A ANS também foi muito criticada durante a audiência no Senado. De acordo com os participantes, a agência falha na regulamentação, na fiscalização e na transparência do setor da saúde suplementar.

O senador Flávio Arns, que presidiu o encontro, considerou os relatos graves e se comprometeu a reunir todas eles em um documento para exigir respostas da ANS. Ele informou ainda que apresentará pedido de audiência pública com representantes do órgão.

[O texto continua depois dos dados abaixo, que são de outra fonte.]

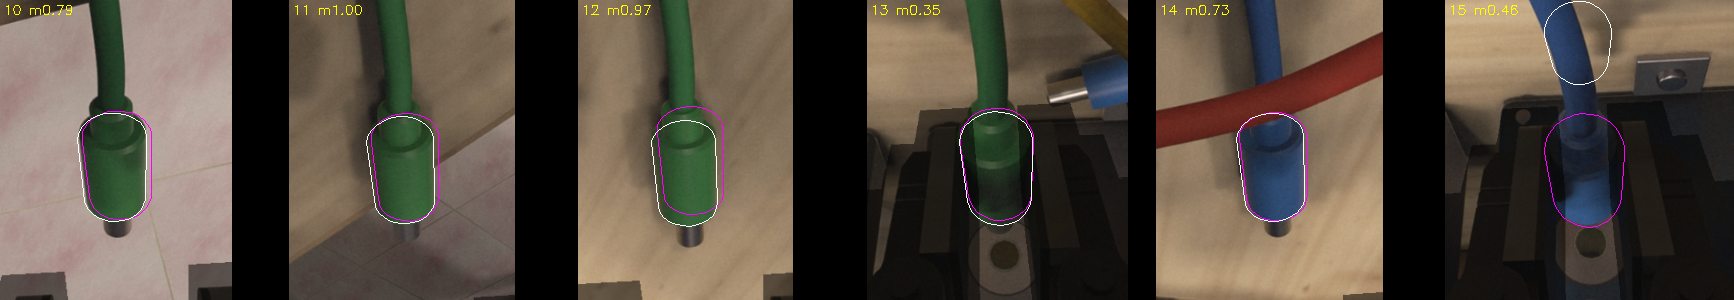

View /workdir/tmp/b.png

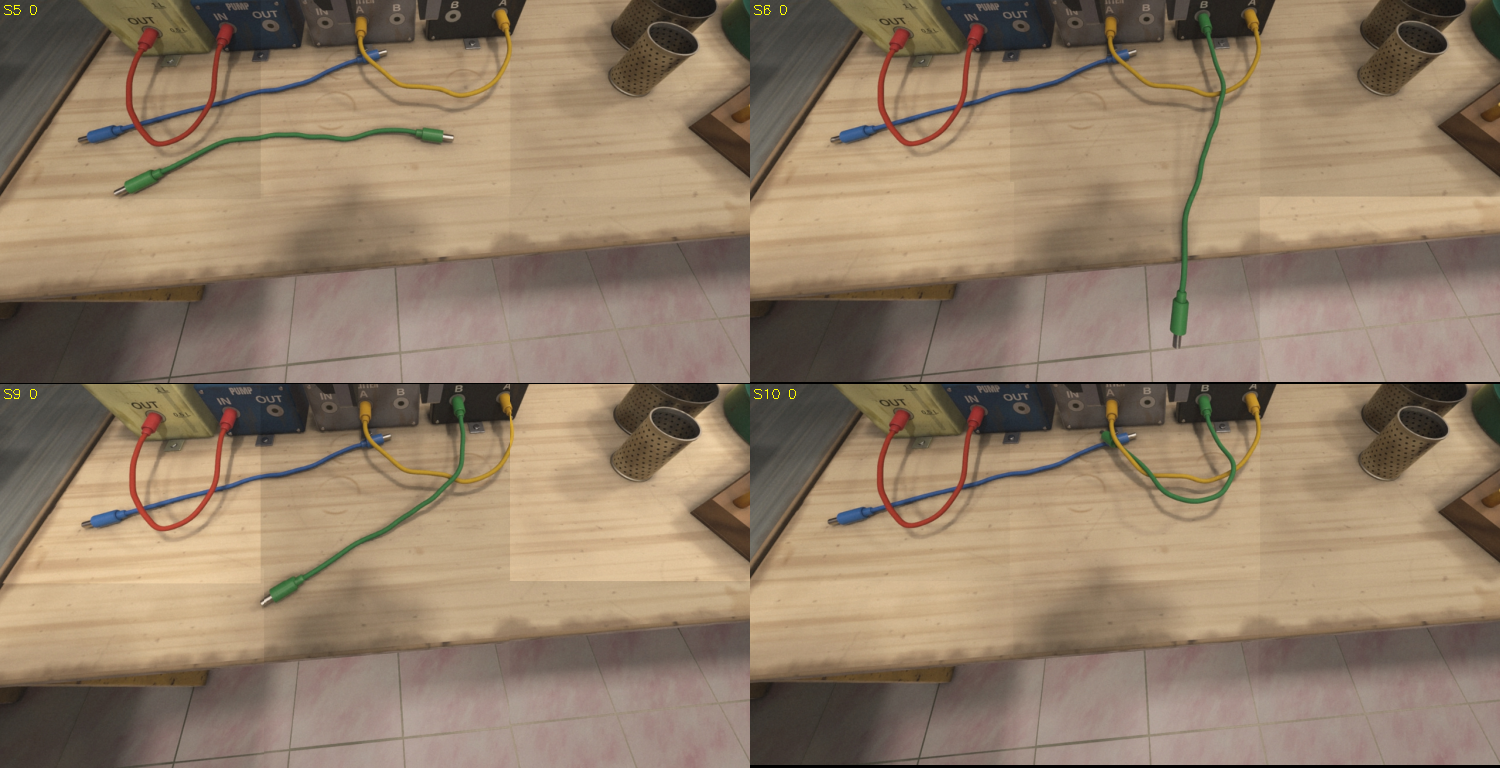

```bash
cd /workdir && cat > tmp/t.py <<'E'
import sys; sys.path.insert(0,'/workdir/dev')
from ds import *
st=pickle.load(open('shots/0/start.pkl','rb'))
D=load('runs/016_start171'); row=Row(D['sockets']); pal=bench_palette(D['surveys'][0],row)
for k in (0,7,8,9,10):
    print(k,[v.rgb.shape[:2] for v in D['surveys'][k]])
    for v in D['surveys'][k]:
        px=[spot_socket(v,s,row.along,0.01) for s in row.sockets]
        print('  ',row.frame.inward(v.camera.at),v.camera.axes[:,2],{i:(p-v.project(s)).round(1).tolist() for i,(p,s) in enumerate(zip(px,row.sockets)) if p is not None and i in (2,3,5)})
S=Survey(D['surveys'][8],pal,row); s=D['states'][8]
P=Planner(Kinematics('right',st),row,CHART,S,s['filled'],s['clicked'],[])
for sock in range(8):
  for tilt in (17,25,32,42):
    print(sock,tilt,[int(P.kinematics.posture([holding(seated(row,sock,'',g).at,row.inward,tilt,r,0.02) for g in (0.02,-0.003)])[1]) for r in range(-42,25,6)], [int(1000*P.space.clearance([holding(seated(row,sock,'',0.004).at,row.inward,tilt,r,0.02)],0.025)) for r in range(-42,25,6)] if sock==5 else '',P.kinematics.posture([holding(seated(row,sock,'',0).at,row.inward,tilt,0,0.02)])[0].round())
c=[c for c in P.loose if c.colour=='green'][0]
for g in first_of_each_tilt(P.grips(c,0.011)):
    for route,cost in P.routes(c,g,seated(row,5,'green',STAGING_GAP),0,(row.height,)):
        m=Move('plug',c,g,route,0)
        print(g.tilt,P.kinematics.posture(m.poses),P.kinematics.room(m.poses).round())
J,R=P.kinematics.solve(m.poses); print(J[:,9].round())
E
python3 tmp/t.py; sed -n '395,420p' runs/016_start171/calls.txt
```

"O que a gente quer não é 'favor'. As pessoas que mais precisam estão sendo colocadas à margem. 'Não, não vamos atender. Você é muito caro, você é muito difícil, vamos atender o que dá mais lucro...' Isso não pode acontecer", disse o senador.

Andrieta, do Idec, diz que mesmo que as operadoras argumentem que o cancelamento é previsto no contrato dos planos coletivos, as cláusulas são abusivas e não há uma simetria na relação entre essas empresas e os contratantes.

O representante do Idec também criticou o fato de a ANS de não publicar dados desagregados, como a quantidade exata de rescisões unilaterais e imotivadas, e de não atualizar a regulamentação do setor conforme o CDC (Código de Defesa do Consumidor).

Robson Santos Campos, diretor de assuntos jurídicos do Procon-SP (Fundação de Proteção e Defesa do Consumidor), disse que a ANS tem competência, legitimidade e amparo jurídico para fazer essa atualização das regras regulatórias e, com isso frear a crescente judicialização do setor.